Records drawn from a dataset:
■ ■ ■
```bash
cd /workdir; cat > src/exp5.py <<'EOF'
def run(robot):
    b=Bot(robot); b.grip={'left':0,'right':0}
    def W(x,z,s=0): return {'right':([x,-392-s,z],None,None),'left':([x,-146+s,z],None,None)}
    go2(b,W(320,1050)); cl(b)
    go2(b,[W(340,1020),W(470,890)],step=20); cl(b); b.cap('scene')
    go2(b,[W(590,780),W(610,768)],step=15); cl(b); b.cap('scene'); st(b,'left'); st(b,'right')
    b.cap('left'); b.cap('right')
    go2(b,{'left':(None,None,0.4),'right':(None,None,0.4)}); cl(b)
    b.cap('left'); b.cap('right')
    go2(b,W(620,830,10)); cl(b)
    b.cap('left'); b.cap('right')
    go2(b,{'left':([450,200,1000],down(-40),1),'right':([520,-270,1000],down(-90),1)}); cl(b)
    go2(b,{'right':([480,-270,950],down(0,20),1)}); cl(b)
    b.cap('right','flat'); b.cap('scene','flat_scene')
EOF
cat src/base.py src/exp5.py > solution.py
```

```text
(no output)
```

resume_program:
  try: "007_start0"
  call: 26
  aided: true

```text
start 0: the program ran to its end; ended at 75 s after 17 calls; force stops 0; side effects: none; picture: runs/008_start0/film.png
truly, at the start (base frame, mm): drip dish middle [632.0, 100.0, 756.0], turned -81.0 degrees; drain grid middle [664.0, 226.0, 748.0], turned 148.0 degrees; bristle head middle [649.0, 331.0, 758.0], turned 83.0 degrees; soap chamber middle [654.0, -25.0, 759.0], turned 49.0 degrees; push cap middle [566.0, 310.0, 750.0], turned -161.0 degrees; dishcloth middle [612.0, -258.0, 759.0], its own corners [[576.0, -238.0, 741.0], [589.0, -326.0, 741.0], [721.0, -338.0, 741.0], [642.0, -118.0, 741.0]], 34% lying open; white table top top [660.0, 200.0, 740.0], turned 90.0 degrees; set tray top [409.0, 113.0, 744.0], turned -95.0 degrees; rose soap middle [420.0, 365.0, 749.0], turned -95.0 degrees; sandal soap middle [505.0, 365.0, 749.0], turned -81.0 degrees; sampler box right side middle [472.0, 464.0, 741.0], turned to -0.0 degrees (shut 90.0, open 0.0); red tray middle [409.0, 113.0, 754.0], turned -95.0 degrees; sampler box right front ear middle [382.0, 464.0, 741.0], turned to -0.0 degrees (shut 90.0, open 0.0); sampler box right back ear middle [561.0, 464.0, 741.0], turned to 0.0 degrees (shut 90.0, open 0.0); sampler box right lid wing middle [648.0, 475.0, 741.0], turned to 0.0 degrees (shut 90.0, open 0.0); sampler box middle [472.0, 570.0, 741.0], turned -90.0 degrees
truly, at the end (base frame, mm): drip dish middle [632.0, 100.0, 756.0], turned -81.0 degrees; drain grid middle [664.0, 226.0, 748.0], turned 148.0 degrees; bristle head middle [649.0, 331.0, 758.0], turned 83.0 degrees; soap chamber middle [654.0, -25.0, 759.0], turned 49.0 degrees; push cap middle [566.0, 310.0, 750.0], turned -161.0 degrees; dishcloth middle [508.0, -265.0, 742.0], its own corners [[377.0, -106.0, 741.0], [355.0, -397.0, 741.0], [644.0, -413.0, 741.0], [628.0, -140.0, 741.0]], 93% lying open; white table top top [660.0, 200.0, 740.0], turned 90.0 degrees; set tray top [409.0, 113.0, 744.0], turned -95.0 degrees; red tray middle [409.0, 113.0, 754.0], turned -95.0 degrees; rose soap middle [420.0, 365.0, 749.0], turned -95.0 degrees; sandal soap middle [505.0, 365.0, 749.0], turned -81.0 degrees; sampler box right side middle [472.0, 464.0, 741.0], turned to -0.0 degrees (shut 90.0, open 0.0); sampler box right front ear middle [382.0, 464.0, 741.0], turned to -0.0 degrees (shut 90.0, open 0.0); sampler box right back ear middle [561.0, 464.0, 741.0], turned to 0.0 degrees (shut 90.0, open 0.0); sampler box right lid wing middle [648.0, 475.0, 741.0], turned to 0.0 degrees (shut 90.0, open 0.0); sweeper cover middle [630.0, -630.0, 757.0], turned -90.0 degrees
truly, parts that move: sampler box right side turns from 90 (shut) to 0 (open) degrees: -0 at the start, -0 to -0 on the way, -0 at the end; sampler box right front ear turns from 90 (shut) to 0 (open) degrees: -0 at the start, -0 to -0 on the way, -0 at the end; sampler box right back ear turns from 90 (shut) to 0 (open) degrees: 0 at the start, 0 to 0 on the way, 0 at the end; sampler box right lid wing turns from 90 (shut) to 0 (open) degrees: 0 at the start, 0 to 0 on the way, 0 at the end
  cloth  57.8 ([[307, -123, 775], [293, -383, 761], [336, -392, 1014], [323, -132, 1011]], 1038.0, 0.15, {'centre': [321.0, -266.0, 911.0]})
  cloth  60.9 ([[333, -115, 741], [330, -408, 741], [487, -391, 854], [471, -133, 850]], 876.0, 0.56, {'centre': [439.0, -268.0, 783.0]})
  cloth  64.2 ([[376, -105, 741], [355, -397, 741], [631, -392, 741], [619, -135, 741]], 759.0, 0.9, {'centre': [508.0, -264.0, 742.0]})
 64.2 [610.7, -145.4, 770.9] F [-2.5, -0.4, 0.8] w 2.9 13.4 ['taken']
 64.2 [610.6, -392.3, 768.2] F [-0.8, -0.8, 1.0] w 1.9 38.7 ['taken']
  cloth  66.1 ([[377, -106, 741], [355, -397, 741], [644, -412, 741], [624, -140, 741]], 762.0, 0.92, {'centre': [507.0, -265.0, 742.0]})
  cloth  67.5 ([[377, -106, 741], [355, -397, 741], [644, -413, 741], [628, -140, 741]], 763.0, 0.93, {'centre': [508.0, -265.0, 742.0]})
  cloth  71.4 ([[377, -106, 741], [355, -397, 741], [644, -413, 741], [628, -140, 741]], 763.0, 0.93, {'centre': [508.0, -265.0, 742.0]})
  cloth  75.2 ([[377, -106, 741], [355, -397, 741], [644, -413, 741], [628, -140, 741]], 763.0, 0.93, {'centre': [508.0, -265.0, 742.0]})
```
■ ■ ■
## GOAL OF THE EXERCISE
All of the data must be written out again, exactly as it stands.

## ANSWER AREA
```bash
cd /workdir; cat > src/exp5.py <<'EOF'
def run(robot):
    b=Bot(robot); b.grip={'left':0,'right':0}
    def W(x,z,s=0): return {'right':([x,-392-s,z],None,None),'left':([x,-146+s,z],None,None)}
    go2(b,W(320,1050)); cl(b)
    go2(b,[W(340,1020),W(470,890)],step=20); cl(b); b.cap('scene')
    go2(b,[W(590,780),W(610,768)],step=15); cl(b); b.cap('scene'); st(b,'left'); st(b,'right')
    b.cap('left'); b.cap('right')
    go2(b,{'left':(None,None,0.4),'right':(None,None,0.4)}); cl(b)
    b.cap('left'); b.cap('right')
    go2(b,W(620,830,10)); cl(b)
    b.cap('left'); b.cap('right')
    go2(b,{'left':([450,200,1000],down(-40),1),'right':([520,-270,1000],down(-90),1)}); cl(b)
    go2(b,{'right':([480,-270,950],down(0,20),1)}); cl(b)
    b.cap('right','flat'); b.cap('scene','flat_scene')
EOF
cat src/base.py src/exp5.py > solution.py
```

```text
(no output)
```

resume_program:
  try: "007_start0"
  call: 26
  aided: true

```text
start 0: the program ran to its end; ended at 75 s after 17 calls; force stops 0; side effects: none; picture: runs/008_start0/film.png
truly, at the start (base frame, mm): drip dish middle [632.0, 100.0, 756.0], turned -81.0 degrees; drain grid middle [664.0, 226.0, 748.0], turned 148.0 degrees; bristle head middle [649.0, 331.0, 758.0], turned 83.0 degrees; soap chamber middle [654.0, -25.0, 759.0], turned 49.0 degrees; push cap middle [566.0, 310.0, 750.0], turned -161.0 degrees; dishcloth middle [612.0, -258.0, 759.0], its own corners [[576.0, -238.0, 741.0], [589.0, -326.0, 741.0], [721.0, -338.0, 741.0], [642.0, -118.0, 741.0]], 34% lying open; white table top top [660.0, 200.0, 740.0], turned 90.0 degrees; set tray top [409.0, 113.0, 744.0], turned -95.0 degrees; rose soap middle [420.0, 365.0, 749.0], turned -95.0 degrees; sandal soap middle [505.0, 365.0, 749.0], turned -81.0 degrees; sampler box right side middle [472.0, 464.0, 741.0], turned to -0.0 degrees (shut 90.0, open 0.0); red tray middle [409.0, 113.0, 754.0], turned -95.0 degrees; sampler box right front ear middle [382.0, 464.0, 741.0], turned to -0.0 degrees (shut 90.0, open 0.0); sampler box right back ear middle [561.0, 464.0, 741.0], turned to 0.0 degrees (shut 90.0, open 0.0); sampler box right lid wing middle [648.0, 475.0, 741.0], turned to 0.0 degrees (shut 90.0, open 0.0); sampler box middle [472.0, 570.0, 741.0], turned -90.0 degrees
truly, at the end (base frame, mm): drip dish middle [632.0, 100.0, 756.0], turned -81.0 degrees; drain grid middle [664.0, 226.0, 748.0], turned 148.0 degrees; bristle head middle [649.0, 331.0, 758.0], turned 83.0 degrees; soap chamber middle [654.0, -25.0, 759.0], turned 49.0 degrees; push cap middle [566.0, 310.0, 750.0], turned -161.0 degrees; dishcloth middle [508.0, -265.0, 742.0], its own corners [[377.0, -106.0, 741.0], [355.0, -397.0, 741.0], [644.0, -413.0, 741.0], [628.0, -140.0, 741.0]], 93% lying open; white table top top [660.0, 200.0, 740.0], turned 90.0 degrees; set tray top [409.0, 113.0, 744.0], turned -95.0 degrees; red tray middle [409.0, 113.0, 754.0], turned -95.0 degrees; rose soap middle [420.0, 365.0, 749.0], turned -95.0 degrees; sandal soap middle [505.0, 365.0, 749.0], turned -81.0 degrees; sampler box right side middle [472.0, 464.0, 741.0], turned to -0.0 degrees (shut 90.0, open 0.0); sampler box right front ear middle [382.0, 464.0, 741.0], turned to -0.0 degrees (shut 90.0, open 0.0); sampler box right back ear middle [561.0, 464.0, 741.0], turned to 0.0 degrees (shut 90.0, open 0.0); sampler box right lid wing middle [648.0, 475.0, 741.0], turned to 0.0 degrees (shut 90.0, open 0.0); sweeper cover middle [630.0, -630.0, 757.0], turned -90.0 degrees
truly, parts that move: sampler box right side turns from 90 (shut) to 0 (open) degrees: -0 at the start, -0 to -0 on the way, -0 at the end; sampler box right front ear turns from 90 (shut) to 0 (open) degrees: -0 at the start, -0 to -0 on the way, -0 at the end; sampler box right back ear turns from 90 (shut) to 0 (open) degrees: 0 at the start, 0 to 0 on the way, 0 at the end; sampler box right lid wing turns from 90 (shut) to 0 (open) degrees: 0 at the start, 0 to 0 on the way, 0 at the end
  cloth  57.8 ([[307, -123, 775], [293, -383, 761], [336, -392, 1014], [323, -132, 1011]], 1038.0, 0.15, {'centre': [321.0, -266.0, 911.0]})
  cloth  60.9 ([[333, -115, 741], [330, -408, 741], [487, -391, 854], [471, -133, 850]], 876.0, 0.56, {'centre': [439.0, -268.0, 783.0]})
  cloth  64.2 ([[376, -105, 741], [355, -397, 741], [631, -392, 741], [619, -135, 741]], 759.0, 0.9, {'centre': [508.0, -264.0, 742.0]})
 64.2 [610.7, -145.4, 770.9] F [-2.5, -0.4, 0.8] w 2.9 13.4 ['taken']
 64.2 [610.6, -392.3, 768.2] F [-0.8, -0.8, 1.0] w 1.9 38.7 ['taken']
  cloth  66.1 ([[377, -106, 741], [355, -397, 741], [644, -412, 741], [624, -140, 741]], 762.0, 0.92, {'centre': [507.0, -265.0, 742.0]})
  cloth  67.5 ([[377, -106, 741], [355, -397, 741], [644, -413, 741], [628, -140, 741]], 763.0, 0.93, {'centre': [508.0, -265.0, 742.0]})
  cloth  71.4 ([[377, -106, 741], [355, -397, 741], [644, -413, 741], [628, -140, 741]], 763.0, 0.93, {'centre': [508.0, -265.0, 742.0]})
  cloth  75.2 ([[377, -106, 741], [355, -397, 741], [644, -413, 741], [628, -140, 741]], 763.0, 0.93, {'centre': [508.0, -265.0, 742.0]})
```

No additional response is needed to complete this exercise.